5 tips for email audience building
Publishers are increasingly investing in email to build engaged audiences and nurture subscriber relationships. After all, email offers access to logged-in users, deterministic IDs, privacy-safe ad environments, and first-party data.
Also, it’s personal.
“It’s really about creating that connection,” says Ryan Kellett, Axios VP of Audience, in a recent Real Time Banter webinar. “[Your email] is in someone’s inbox next to the note from their mom and their bank statement. Everyone has email; it’s a very foundational piece of technology.”
Kellett would know. As an email-driven publisher, Axios runs over 30 unique newsletters like Axios Latino, Axios Crypto, Axios Sports, and Axios Science — and they’re just getting started.
“Newsletters are really critical to a lot of publications right now; you see the demand skyrocketing,” Kellett says. “You can have full products that are meant to be consumed in the inbox. You can have products that are link-driven directed toward web traffic.”
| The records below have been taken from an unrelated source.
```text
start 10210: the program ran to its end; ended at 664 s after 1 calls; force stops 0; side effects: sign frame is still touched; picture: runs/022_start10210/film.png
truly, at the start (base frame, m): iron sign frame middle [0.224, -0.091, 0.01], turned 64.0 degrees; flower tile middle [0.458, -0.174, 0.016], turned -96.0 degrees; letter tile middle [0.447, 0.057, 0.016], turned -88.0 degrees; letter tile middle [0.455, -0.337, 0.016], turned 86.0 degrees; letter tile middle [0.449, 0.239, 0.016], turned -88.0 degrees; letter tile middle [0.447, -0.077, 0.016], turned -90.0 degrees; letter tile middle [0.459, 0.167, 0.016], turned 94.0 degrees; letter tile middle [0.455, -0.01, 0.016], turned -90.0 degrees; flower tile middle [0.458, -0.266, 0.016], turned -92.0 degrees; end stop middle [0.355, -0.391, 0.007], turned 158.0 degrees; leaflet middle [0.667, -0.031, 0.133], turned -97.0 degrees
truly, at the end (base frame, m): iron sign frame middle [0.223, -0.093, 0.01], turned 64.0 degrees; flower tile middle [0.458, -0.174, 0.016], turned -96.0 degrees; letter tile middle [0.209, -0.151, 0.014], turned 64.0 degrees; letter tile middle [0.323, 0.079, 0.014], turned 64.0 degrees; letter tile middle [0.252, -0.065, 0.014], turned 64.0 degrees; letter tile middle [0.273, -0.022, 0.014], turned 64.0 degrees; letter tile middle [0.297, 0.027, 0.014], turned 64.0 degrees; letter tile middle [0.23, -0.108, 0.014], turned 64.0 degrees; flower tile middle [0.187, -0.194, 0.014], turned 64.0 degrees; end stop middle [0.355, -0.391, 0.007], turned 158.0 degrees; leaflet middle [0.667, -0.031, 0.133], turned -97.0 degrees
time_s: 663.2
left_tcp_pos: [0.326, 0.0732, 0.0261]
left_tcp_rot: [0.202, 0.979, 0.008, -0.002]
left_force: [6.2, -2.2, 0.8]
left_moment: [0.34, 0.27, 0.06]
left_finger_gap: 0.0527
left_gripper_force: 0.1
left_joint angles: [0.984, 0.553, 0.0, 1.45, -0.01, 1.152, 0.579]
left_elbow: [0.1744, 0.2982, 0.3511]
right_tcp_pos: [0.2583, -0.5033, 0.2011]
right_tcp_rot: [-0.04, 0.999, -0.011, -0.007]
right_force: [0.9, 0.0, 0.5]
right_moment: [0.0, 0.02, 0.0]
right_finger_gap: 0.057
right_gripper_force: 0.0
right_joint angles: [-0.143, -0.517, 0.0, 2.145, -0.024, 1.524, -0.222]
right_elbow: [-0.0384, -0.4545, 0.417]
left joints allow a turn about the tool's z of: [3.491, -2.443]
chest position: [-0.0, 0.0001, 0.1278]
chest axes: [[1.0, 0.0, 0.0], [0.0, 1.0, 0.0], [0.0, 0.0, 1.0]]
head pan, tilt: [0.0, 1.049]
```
To help publishers harness the power of email for themselves, we’ll break down Kellett’s top tips for audience building in today’s digital world.
1. Identify your target reader
Publishers need to start by pinpointing their target audience.
As Kellett says, “You can have all the fancy tactics in the world, but if you don’t really understand who you’re trying to reach, it doesn’t matter.”
Axios identified its audience as smart professionals: people who are engaged in their work life and curious about the world. And every new email offering is built with those users in mind.
“How can you remain laser-focused on your audience and serve their needs above others?” Kellett says. “That clarity, that focus, can really go a long way.”
2. Understand their values
Once you know who your audience is, you can better understand their specific values, interests, and needs.
Axios, for example, realized many smart professionals were interested in community connections and leadership. So the publisher launched Axios Local, an email newsletter that will deliver community-related content across 25 cities.
“We are continuing to expand what the definition [of smart professional] is,” Kellett says. “And we’re thinking about how to serve that really focused audience — not just everyone out there.”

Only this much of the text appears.